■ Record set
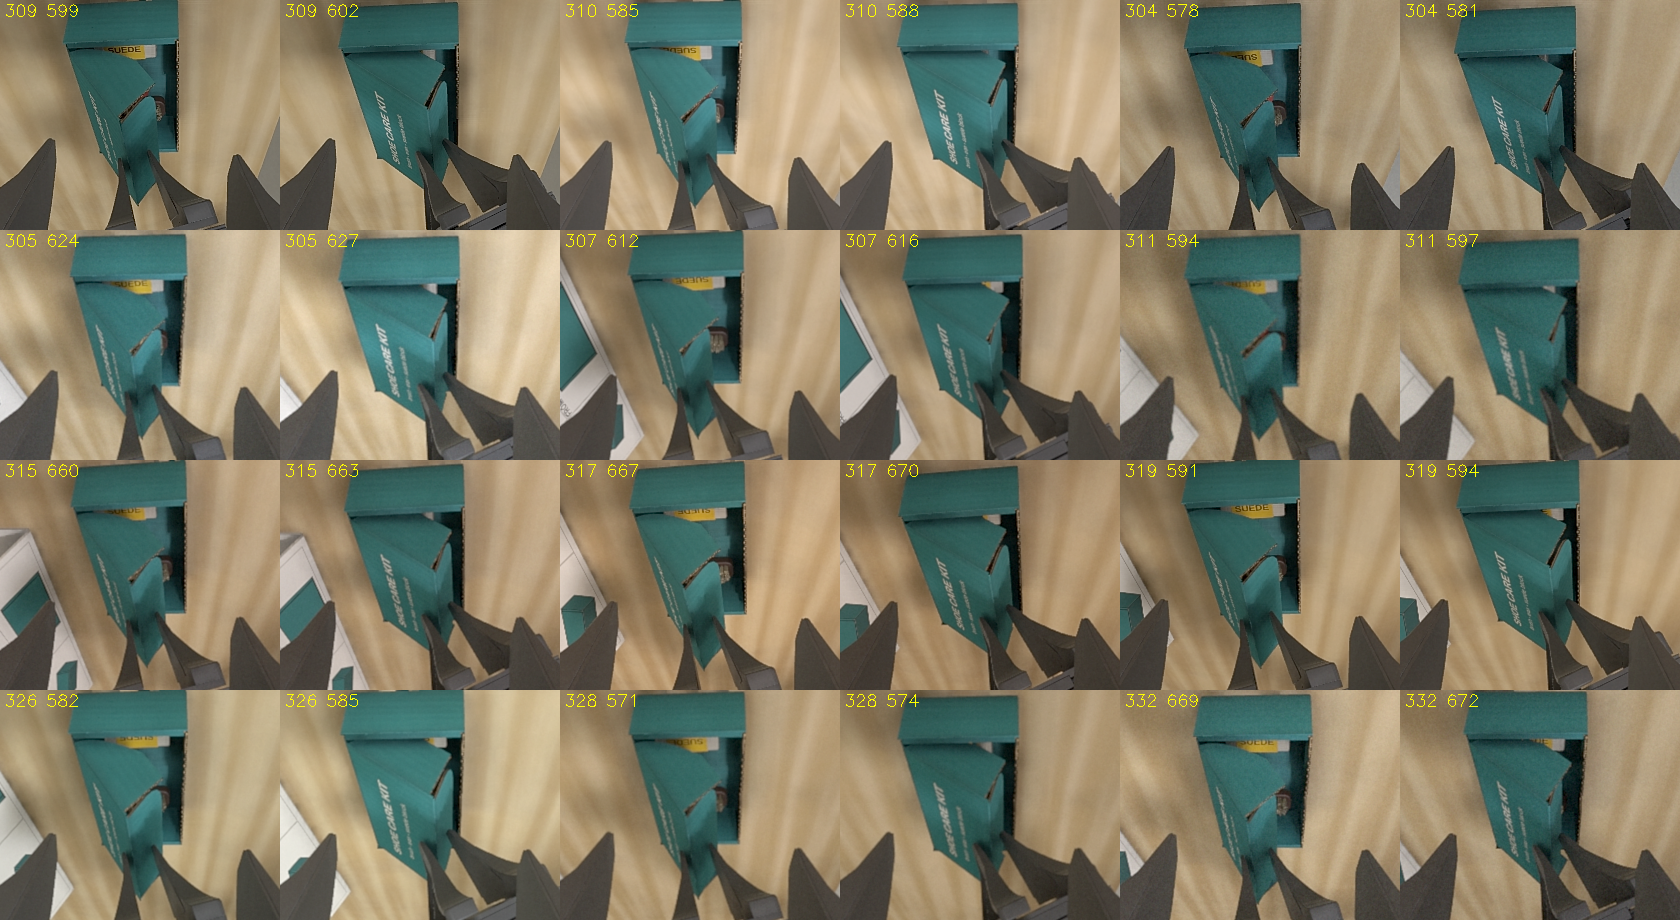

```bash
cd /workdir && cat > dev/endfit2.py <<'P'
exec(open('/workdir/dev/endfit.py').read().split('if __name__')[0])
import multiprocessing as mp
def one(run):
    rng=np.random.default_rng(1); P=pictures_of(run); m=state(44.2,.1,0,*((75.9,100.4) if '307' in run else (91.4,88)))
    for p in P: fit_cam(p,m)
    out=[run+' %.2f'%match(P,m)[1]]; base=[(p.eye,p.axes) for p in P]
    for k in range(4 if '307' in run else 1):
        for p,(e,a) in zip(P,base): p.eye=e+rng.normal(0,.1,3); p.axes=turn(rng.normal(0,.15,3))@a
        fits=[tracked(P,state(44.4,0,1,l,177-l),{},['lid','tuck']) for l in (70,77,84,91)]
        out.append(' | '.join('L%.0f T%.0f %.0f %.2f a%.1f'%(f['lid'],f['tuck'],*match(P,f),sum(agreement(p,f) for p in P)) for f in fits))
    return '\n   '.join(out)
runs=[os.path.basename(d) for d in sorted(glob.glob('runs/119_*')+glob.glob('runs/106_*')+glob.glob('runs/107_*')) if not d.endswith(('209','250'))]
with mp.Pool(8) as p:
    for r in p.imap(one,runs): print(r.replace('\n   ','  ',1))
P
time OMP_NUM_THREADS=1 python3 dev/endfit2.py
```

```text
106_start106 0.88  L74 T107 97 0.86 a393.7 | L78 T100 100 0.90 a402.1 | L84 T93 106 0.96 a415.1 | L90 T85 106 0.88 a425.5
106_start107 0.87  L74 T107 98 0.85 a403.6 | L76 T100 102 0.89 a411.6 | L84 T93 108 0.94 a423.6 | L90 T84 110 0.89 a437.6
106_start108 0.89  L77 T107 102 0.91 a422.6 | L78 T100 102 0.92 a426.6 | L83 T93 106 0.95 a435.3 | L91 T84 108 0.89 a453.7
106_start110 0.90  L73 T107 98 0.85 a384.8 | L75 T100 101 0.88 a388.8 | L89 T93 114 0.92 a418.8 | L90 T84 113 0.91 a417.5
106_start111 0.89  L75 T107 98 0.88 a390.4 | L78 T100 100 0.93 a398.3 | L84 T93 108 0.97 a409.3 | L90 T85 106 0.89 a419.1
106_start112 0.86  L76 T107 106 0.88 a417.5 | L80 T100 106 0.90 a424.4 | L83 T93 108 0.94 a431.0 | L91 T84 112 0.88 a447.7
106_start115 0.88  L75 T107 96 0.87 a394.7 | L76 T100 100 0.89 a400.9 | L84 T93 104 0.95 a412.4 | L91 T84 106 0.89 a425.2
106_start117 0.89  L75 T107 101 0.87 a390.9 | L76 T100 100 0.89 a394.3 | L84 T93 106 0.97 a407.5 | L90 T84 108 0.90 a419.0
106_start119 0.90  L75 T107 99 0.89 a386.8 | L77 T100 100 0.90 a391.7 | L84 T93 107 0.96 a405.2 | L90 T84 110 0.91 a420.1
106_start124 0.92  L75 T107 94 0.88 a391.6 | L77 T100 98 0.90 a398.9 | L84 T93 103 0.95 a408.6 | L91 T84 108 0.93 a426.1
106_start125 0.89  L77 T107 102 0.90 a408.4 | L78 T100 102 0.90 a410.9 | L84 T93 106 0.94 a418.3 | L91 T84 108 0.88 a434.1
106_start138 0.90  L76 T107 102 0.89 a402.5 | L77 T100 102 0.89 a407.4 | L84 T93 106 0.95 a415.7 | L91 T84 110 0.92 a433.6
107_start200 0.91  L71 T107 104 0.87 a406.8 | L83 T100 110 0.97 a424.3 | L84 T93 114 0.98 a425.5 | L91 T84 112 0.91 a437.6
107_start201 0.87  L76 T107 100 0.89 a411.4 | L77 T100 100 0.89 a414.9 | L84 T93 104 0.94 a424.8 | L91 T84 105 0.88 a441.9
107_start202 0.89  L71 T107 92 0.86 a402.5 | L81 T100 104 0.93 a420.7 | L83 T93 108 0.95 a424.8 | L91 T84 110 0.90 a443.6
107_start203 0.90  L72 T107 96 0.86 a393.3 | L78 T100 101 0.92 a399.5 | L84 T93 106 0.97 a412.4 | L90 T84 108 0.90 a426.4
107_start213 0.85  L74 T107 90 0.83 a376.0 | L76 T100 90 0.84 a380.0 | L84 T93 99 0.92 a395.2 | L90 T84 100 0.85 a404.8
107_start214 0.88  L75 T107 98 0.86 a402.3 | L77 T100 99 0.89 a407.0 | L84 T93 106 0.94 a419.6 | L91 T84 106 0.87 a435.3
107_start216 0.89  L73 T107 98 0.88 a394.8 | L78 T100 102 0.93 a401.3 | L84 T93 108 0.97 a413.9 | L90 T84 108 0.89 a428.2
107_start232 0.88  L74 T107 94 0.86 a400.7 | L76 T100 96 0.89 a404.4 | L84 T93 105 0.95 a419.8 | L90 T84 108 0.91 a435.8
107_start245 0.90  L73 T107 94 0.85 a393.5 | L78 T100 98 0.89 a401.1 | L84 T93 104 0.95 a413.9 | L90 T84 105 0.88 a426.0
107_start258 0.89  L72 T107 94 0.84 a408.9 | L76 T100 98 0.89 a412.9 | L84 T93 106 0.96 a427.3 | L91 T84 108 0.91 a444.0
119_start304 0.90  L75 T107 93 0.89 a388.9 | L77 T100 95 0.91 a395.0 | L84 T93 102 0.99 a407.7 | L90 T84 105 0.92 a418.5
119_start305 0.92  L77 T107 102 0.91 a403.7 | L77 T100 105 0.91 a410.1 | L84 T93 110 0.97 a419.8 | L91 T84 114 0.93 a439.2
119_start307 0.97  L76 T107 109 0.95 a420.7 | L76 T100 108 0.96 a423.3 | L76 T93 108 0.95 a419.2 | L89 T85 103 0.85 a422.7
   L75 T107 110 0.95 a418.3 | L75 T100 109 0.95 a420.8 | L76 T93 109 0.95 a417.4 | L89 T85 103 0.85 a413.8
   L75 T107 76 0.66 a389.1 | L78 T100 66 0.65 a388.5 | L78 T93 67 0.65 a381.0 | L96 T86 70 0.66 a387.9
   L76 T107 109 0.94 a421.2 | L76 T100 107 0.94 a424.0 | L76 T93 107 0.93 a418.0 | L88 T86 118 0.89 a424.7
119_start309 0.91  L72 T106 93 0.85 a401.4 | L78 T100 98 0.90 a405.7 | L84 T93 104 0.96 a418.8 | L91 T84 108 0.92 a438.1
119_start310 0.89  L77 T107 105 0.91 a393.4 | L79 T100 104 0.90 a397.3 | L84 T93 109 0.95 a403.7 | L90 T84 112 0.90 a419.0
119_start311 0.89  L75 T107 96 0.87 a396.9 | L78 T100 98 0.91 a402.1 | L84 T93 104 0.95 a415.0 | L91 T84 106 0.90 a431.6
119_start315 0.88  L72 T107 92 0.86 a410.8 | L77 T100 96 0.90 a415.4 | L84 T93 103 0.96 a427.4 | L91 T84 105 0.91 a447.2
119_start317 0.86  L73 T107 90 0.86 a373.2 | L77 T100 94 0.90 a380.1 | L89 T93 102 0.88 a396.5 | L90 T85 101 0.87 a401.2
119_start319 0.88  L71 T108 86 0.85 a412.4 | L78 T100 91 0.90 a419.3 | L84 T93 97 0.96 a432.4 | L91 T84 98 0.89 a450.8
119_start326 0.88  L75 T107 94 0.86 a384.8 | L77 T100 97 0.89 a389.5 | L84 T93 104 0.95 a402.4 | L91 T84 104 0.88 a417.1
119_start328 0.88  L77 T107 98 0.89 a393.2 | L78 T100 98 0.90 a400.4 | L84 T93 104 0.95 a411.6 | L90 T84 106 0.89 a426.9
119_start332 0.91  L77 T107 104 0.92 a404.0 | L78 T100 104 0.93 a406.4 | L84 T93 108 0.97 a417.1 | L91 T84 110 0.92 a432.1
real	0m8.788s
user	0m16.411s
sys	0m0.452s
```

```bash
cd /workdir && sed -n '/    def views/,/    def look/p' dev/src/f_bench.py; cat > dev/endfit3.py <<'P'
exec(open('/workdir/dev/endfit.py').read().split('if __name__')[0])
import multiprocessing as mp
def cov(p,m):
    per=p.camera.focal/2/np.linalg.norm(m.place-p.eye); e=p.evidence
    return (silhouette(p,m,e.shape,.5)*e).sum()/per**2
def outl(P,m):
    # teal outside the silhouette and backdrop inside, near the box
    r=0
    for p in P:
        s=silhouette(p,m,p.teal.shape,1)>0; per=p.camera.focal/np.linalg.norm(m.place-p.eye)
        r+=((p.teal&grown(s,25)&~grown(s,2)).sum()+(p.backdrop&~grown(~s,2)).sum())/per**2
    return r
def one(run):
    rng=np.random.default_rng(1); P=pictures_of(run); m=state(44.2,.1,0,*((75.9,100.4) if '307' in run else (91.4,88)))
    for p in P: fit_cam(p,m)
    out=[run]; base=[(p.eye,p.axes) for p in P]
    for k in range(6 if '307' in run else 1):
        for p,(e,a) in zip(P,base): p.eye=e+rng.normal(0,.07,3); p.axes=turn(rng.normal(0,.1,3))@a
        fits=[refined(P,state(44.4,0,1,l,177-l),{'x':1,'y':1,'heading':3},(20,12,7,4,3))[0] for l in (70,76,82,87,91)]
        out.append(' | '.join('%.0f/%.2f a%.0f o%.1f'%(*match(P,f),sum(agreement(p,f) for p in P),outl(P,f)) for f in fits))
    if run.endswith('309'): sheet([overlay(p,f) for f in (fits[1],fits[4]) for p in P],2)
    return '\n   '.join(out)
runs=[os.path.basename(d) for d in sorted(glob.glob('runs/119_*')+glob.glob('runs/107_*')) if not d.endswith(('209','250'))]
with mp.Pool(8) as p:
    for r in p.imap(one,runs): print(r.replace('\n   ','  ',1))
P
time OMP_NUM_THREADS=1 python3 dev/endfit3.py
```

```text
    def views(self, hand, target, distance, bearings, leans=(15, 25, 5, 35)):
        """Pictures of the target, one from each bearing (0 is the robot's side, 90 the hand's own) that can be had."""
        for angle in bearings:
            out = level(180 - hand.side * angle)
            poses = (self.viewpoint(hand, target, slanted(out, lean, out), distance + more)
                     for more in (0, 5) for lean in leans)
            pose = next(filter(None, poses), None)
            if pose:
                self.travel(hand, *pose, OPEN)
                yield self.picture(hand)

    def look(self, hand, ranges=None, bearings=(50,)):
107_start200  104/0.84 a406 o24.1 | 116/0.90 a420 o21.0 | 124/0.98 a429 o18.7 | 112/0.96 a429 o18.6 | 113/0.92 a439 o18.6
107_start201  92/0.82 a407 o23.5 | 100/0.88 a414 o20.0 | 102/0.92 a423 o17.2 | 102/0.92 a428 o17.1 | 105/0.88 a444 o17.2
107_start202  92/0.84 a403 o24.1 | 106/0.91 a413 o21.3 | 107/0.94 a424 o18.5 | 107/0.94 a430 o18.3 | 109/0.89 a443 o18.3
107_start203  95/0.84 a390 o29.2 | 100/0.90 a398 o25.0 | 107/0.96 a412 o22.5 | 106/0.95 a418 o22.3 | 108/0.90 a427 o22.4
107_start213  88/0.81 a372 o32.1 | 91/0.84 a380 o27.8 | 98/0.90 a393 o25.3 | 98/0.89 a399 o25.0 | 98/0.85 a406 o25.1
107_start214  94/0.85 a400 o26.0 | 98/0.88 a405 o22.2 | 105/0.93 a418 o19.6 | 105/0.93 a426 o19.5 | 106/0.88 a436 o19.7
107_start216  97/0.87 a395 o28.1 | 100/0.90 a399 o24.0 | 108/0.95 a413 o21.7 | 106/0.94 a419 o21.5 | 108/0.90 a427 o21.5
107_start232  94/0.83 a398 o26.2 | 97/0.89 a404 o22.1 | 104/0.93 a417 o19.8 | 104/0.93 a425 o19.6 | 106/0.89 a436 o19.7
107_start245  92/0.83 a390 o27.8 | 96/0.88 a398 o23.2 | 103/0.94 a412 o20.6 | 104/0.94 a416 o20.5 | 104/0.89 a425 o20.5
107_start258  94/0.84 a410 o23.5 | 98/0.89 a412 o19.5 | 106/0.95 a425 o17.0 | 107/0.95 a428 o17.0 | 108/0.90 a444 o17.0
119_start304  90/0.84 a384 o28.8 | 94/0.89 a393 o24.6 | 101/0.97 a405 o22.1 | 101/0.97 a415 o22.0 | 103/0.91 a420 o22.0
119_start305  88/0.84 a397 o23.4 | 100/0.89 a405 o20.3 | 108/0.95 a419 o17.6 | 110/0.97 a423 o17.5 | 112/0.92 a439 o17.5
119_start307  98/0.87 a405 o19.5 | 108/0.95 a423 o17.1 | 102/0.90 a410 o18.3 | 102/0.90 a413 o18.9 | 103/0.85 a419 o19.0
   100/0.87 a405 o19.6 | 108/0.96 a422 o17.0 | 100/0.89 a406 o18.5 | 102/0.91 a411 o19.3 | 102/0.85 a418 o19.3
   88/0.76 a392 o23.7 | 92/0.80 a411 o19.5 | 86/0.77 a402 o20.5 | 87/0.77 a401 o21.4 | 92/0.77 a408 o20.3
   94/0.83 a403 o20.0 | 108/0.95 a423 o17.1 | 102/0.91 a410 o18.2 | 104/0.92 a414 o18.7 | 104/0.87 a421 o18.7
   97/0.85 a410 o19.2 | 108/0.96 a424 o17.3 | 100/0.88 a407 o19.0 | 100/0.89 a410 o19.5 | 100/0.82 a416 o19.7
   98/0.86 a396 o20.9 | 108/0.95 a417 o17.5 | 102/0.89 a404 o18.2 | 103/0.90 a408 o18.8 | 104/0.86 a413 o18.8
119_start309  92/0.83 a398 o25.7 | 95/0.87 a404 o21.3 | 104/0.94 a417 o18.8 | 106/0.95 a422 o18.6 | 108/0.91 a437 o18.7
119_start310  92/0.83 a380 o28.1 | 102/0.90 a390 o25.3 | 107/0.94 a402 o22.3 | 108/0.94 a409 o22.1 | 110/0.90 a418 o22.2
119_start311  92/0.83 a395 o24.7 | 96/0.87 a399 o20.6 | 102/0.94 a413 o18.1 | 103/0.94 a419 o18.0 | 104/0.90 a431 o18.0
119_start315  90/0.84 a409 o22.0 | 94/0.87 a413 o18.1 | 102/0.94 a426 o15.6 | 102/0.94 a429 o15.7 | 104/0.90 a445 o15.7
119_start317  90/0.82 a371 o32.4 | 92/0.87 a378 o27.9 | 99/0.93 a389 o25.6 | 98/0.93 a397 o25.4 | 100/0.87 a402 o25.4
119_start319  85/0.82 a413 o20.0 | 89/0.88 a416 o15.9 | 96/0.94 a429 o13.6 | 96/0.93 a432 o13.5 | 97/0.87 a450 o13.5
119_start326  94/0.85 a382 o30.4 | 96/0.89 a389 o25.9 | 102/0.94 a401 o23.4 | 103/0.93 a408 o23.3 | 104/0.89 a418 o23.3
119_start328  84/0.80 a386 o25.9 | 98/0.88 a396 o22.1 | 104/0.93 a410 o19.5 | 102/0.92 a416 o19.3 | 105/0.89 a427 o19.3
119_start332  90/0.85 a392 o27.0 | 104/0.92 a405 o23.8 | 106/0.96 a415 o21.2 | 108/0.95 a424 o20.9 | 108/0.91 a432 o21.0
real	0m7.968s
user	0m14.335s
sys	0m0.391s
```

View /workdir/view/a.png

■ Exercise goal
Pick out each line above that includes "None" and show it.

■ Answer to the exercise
            pose = next(filter(None, poses), None)
    def look(self, hand, ranges=None, bearings=(50,)):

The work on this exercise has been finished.